To Breathe, That Is…

I was looking up masks and found these ads…
I am a bit (but not entirely) speechless…

Find a Mask to Filter Fragrance From Work HVAC Systems

“Companies across the globe are including fragrances in their heating and ventilation systems. It’s part of what emotional branding companies such as DMX call a multi-sensory experience. Retail stores may use scent in combination with audio and visual systems to enhance brand awareness. Smell associations, say DMX, are so strong they can even increase worker productivity. Whatever the reason, these scent systems can make it difficult for employees working in the affected areas who have fragrance sensitivities.”

While it won’t be possible for all workers in controlled scent environments to wear respirators, for those who can, we have a few suggestions:

http://blog.pksafety.com/a-respirator-mask-to-filter-out-fragrance-from-the-hvac/

I do know people who have to wear a mask just to go to work. It’s a horrible way to have to live when toxic chemicals are used everywhere everyday by almost everyone, and so much worse when pumped into the air deliberately. In fact, I don’t think anyone with MCS/ES or respiratory symptoms could work (or visit or shop) in an environment with deliberately pumped in fragrance chemicals, even wearing a mask.

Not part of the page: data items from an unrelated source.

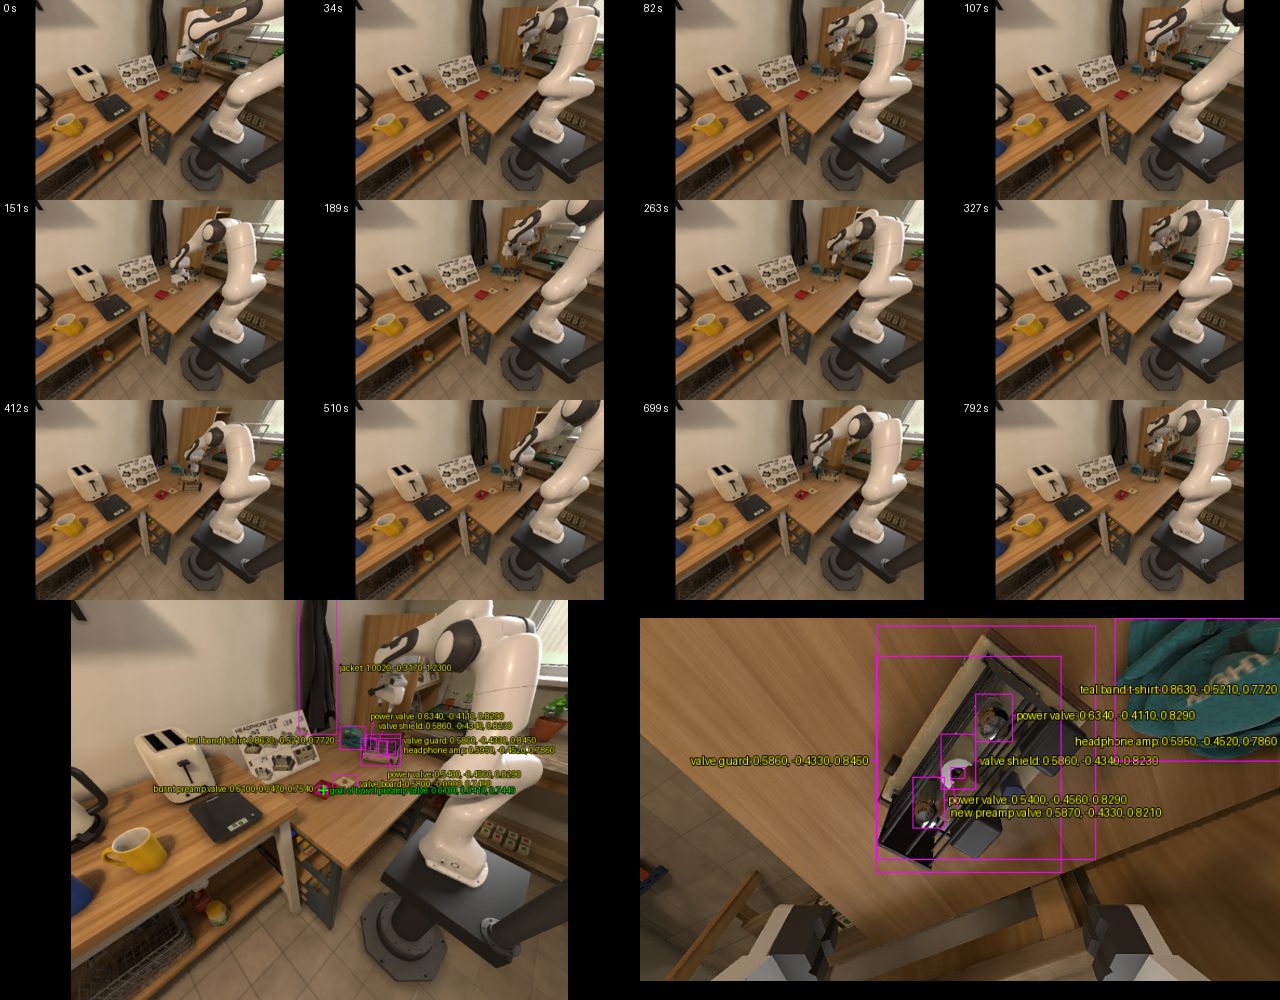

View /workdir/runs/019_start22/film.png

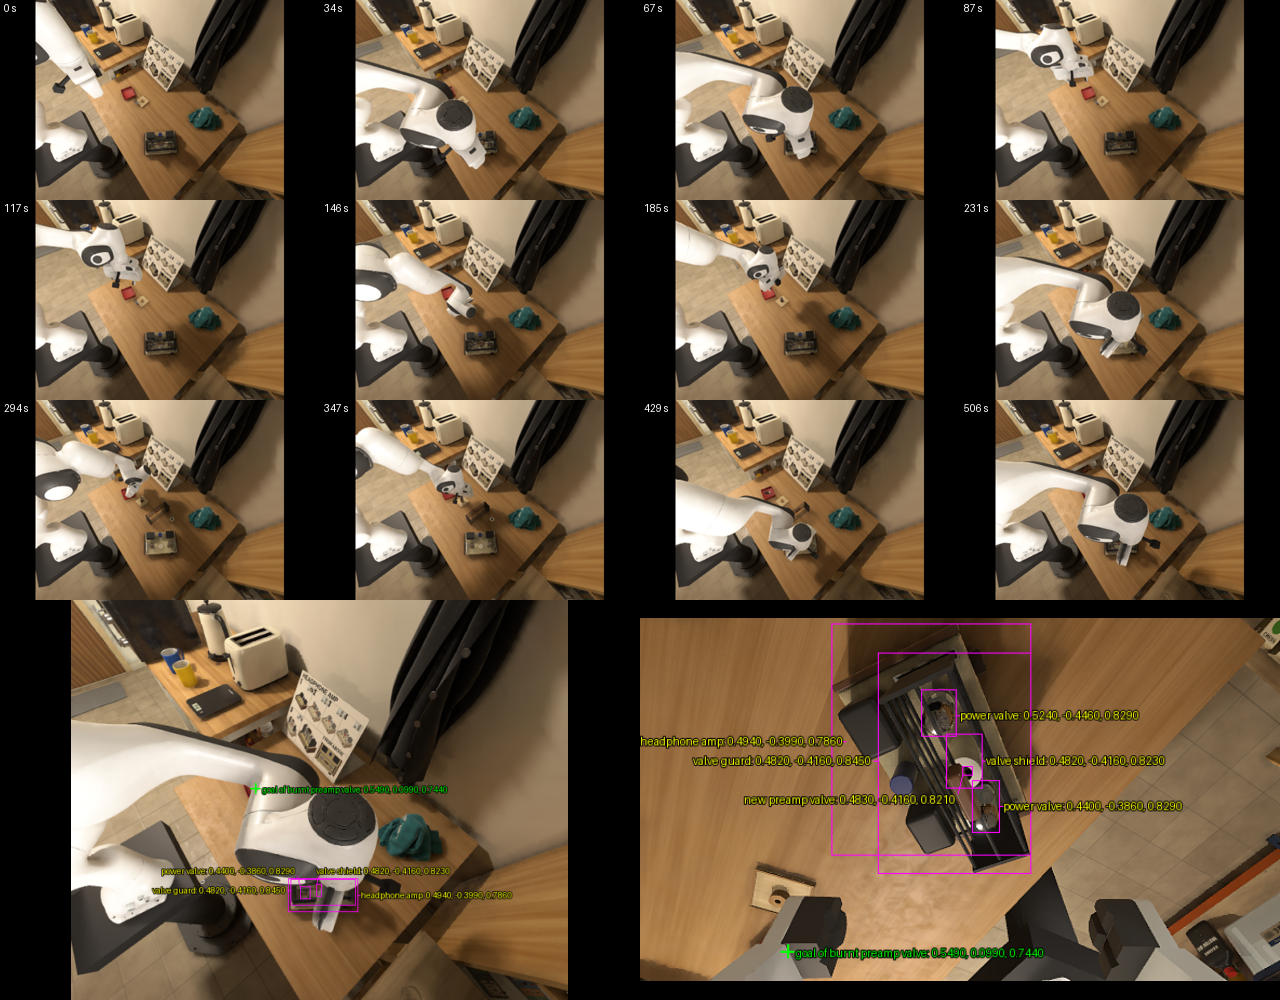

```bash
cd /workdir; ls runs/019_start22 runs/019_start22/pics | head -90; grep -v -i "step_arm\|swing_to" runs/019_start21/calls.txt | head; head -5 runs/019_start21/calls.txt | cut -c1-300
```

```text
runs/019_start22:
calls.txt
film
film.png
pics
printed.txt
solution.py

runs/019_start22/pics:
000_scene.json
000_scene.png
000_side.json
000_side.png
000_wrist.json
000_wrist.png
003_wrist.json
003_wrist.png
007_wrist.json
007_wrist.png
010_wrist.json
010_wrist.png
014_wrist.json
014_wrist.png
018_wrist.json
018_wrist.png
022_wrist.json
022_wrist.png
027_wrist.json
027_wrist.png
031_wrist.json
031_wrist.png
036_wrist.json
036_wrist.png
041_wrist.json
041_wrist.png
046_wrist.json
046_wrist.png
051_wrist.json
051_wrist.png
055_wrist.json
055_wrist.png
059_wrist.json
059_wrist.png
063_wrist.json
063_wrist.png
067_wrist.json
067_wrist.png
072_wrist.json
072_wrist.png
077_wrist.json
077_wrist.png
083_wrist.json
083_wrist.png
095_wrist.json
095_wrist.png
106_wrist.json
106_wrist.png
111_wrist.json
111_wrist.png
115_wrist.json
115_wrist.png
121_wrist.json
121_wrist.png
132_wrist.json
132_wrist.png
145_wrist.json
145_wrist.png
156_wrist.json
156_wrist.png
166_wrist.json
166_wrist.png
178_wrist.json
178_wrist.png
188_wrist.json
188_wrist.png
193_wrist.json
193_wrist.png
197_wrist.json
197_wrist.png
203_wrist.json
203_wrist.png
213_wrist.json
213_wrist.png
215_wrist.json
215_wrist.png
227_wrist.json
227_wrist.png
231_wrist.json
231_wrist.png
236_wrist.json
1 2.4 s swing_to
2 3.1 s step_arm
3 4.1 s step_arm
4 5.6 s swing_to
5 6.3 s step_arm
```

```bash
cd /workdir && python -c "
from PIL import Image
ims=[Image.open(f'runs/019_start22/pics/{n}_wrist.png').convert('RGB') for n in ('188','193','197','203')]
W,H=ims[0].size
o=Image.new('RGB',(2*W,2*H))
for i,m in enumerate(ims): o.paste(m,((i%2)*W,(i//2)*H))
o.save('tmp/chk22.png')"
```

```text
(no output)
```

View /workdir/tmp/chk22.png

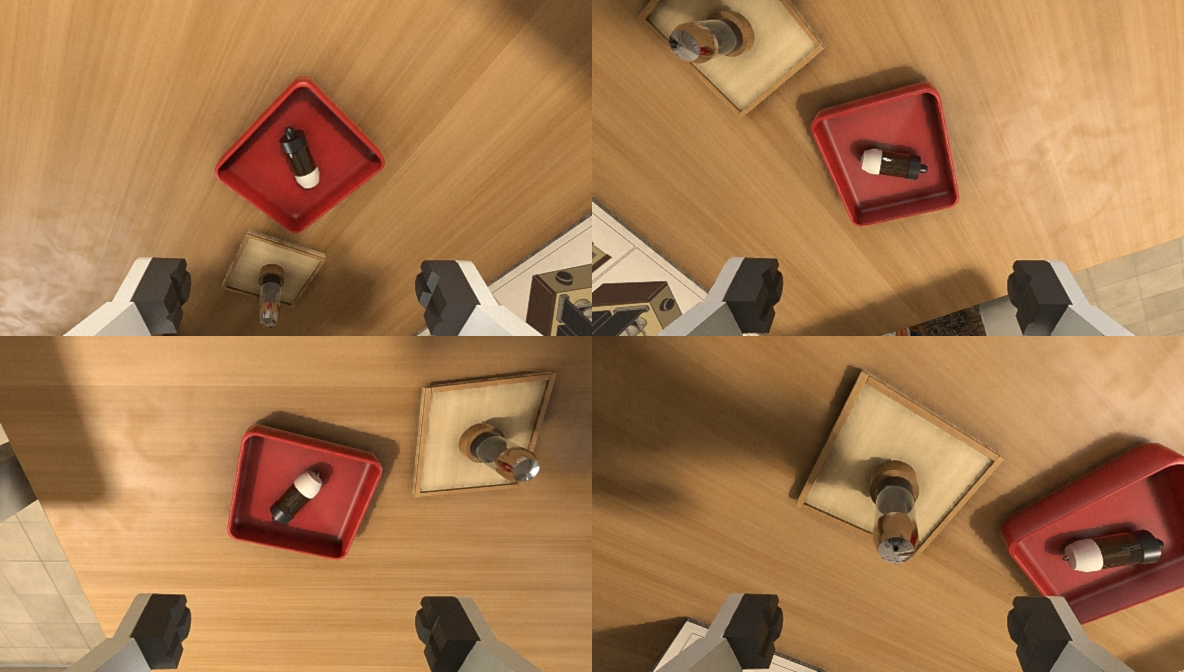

That’s why we have human rights legislation to provide fragrance or scent free policies for working environments (see the sidebar or resources page at the top). These policies actually end up benefitting everyone’s health, not just those of us who are “sensitive”. Soon (but not soon enough) that will change to basic public health legislation, as it has for smoking.

Some multi-unit housing complexes have introduced smoke free rules, but so far there are very few housing options with fragrance free rules. We need them. Wearing a mask all day and night just isn’t feasible or possible, even if we tolerate the (mostly synthetic) materials they are made of, which many of us don’t.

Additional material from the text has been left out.